If "Once Upon a Time in America" is a reminiscence of the United States in childhood, then "American Style Painting" is a letter-and-writing portrait of America in adolescence. It's hard to believe that "American Graffiti" (American Graffiti) came from Lucas. Because there is no visual spectacle, special effects, or action scenes like "Star Wars" in this 1973 movie. It is more like a prose poem chanting youth, a sweet, sad, and casual old-fashioned song.
"Graffiti" originally referred to the graffiti on the wall, which included both children's innocent essays and the spraying of paint by young people. Translated into "style painting", it is too literary and orthodox. The whole movie is actually the graffiti of youth. With their enthusiasm, restlessness and confusion, they casually sway on the white paper of their own destiny, and inadvertently, the marks of the entire era have been engraved in it.
It was a small town on the west coast of the United States in the 1960s. Four good friends who had just graduated from high school, Steve, Curt, John, and Terry, were all facing a crossroads in their lives.
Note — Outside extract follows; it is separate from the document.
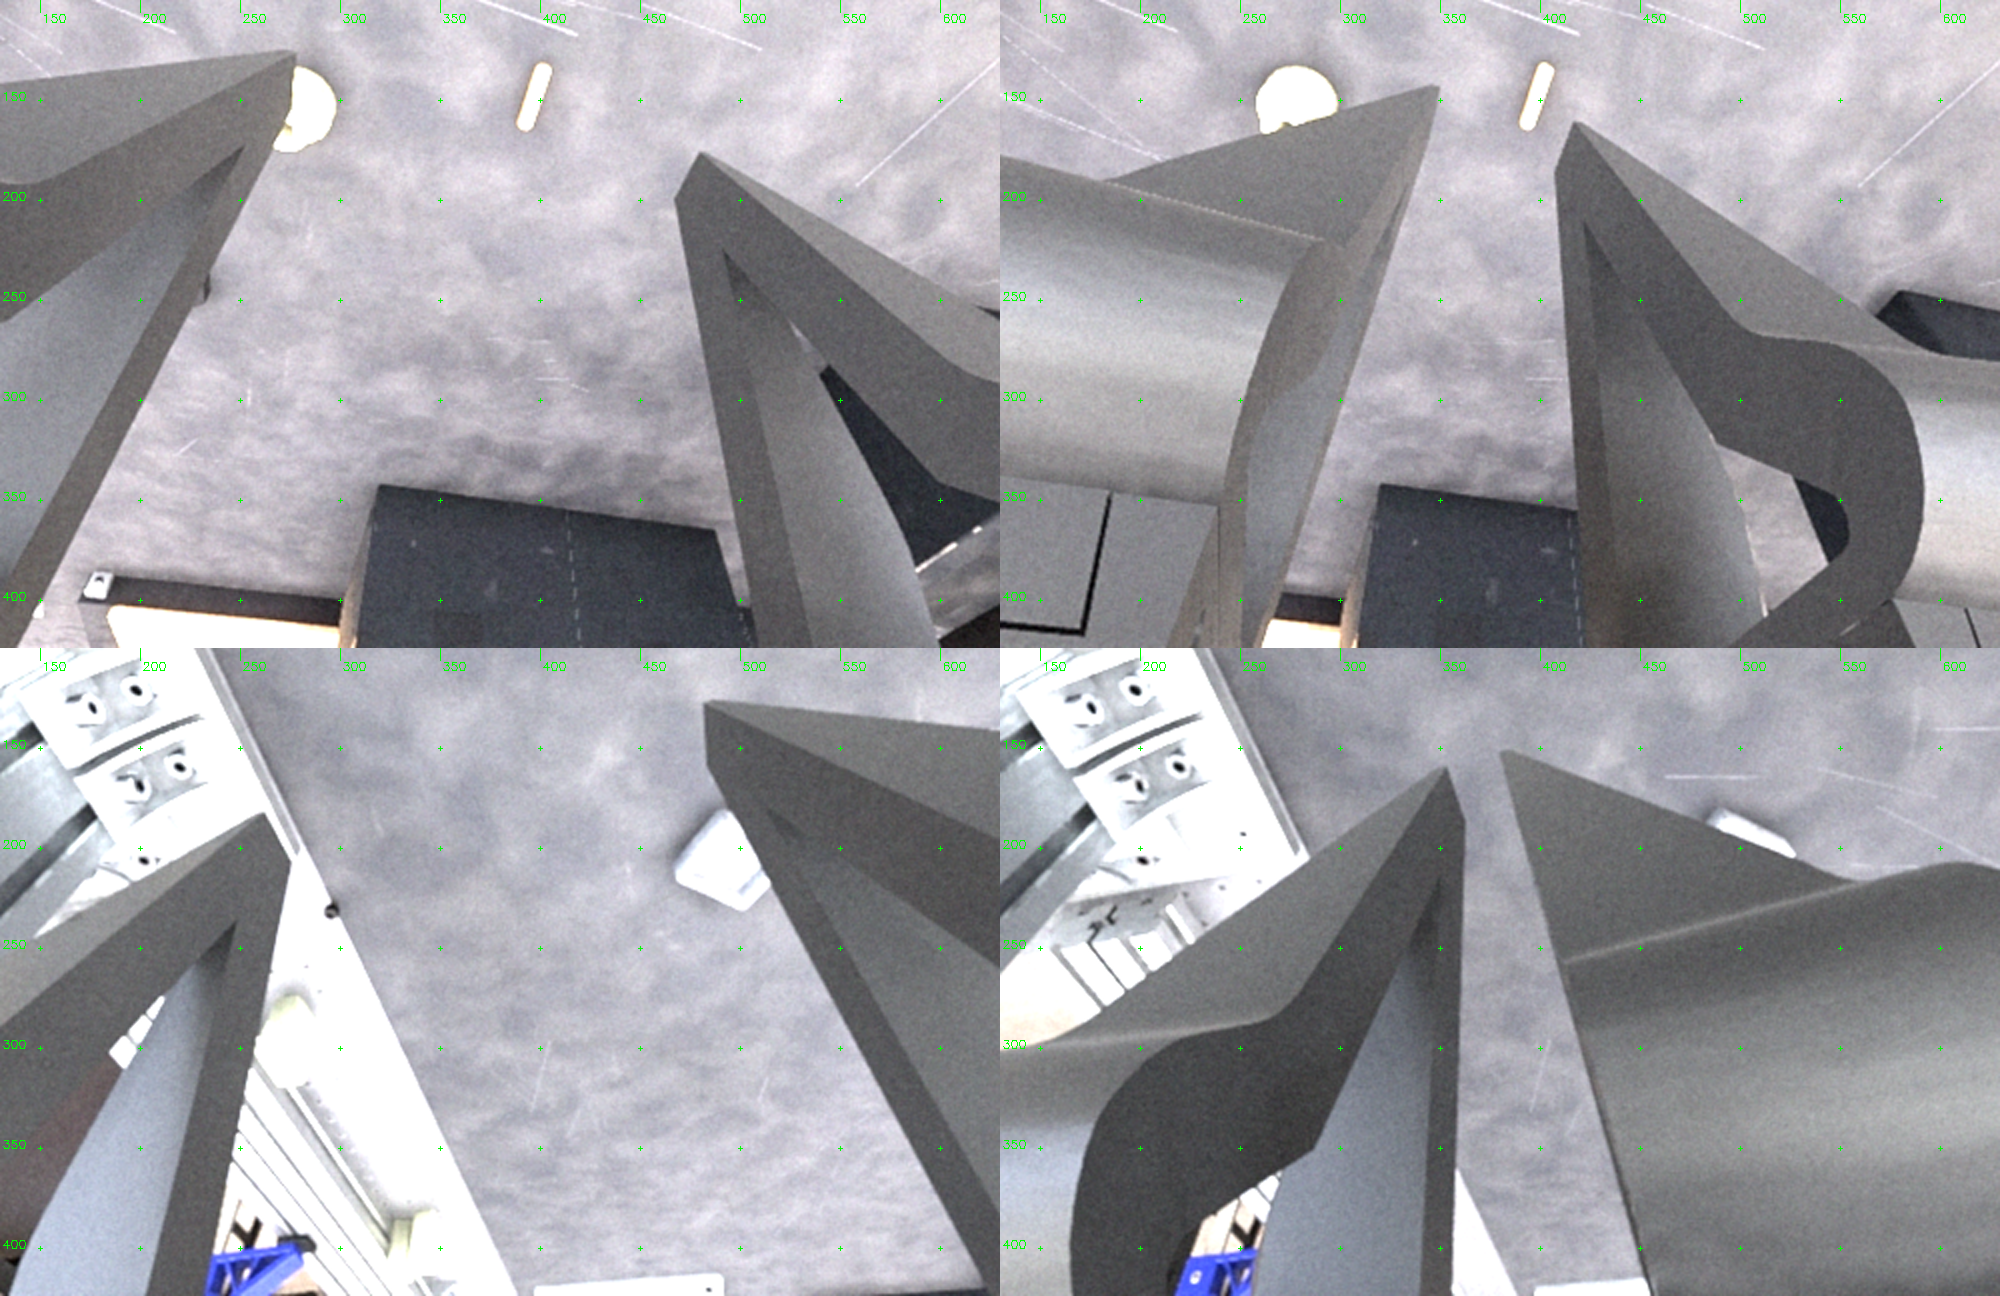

This is an era of youthful youth, no Kennedy assassination, no Vietnam War, no black civil rights movement, no Watergate incident... All young people have to do is to drive in cool cars on the streets, drive cars, listen to rock music, and soak in mm.
Of the four people, Steve and Curt are good boys with good grades. After this last night, they will leave their hometown to go to university in the east. The sturdy and handsome John is like the old Elvis or James Dean, in a white T-shirt, and loves street cars; while the thin Terry wears a pair of glasses, but has a simple mind and has never been favored by girls. When Steve was about to entrust his beautiful Ford to Terry for safekeeping, Terry was ecstatic and wanted to drive to get a mm right away. The four people's summer night journey began. At the end of the film, when Curt was about to get on the plane, John smiled and said to him: "Maybe you think you are about to become a big man, but in my opinion, you are still a little punk." Especially a small mouth.
The final subtitles appear: John Miller was hit and killed by a drunk driver in 1964; Terry disappeared in a battle near Saigon, Vietnam in 1965; Steve moved to California and became an insurance broker; Curt became Writer, living in Canada...
"American Style Painting" can be regarded as Lucas's youth autobiography. Back then, George Lucas himself lived in a small town called "Monteto" in California, where he spent his teenage years. Lucas was also a young and frivolous. He liked to drive a modified car, listen to rock music, go for a ride on the streets, pick up girls, and speed up the car. Old-fashioned rock and old cars have become a symbol of this generation before the Vietnam War. From the beginning of the film, it was accompanied by Bill Harry's "Rock Around the Clock" (Rock Around the Clock), and the entire movie was accompanied by songs played by DJ "Werewolf". The United States at that time, the youth at that time, did not have the turmoil of the contemporary era, and the whole film was shrouded in a touch of dazedness and a touch of joy and sorrow. It is fresh and pleasant like a layer of water vapor floating in the summer night. When you hear John sneer at the "Beach Boys" band on the radio, saying that rock is dead; when you hear Curt lament "Leaving the old home in order to find a new home, and giving up the current life in order to find a new life," It's not worth abandoning old friends in order to make new friends." Shi, I couldn't believe this was watching a Lucas movie. That kind of timelessness, humor, and calmness cannot be brought to you by later "Star Wars". Of course, graffiti is messy and random, but it is messy and full of spirituality, but it is random and completely natural. Watching "American Style Painting", you may naturally think of Luo Dayou's songs (especially the song "Childhood") and "Sunny Days". According to Haruki Murakami’s novels, at that time, “the world was much simpler. Efforts should be rewarded, promises should be fulfilled, and beauty should be retained.”
However, all youth will eventually go away, just as the fragrance will eventually dissipate, and the morning dew will evaporate on the grass. As a symbol of the times, Elvis was dead and died of narcotics; as a symbol of the times, James Dean was dead, and died in a car accident, just like John in the movie. If you can't bear to see youth dissipate, the best way is to die when you are young. Or, like Steve, walked out of his hometown, became the mainstream of society, and became ordinary people who had forgotten their dreams and pursued reality. And Terry, he is more like a metaphor for the scar called "Vietnam" in the United States. But whether it is John, Steve, Terry or Kurt, there is no doubt that there is a shadow of Lucas himself. That is his wild youth, love youth, shy youth, contemplative youth...
In the film, the blonde girl Curt has been pursuing is like a symbol, intriguing. She looked so perfect to Kurt, and so ambiguous. Some people say that she is the wife of the owner of a jewelry store, and some people say that she is a very expensive prostitute. At the end, the blonde girl called Curt, but refused to reveal any news about herself. Isn't this like the era away from us? The perfection of shadows and shadows, the charming and charming, it seems that it has never existed, and it seems incomparably true.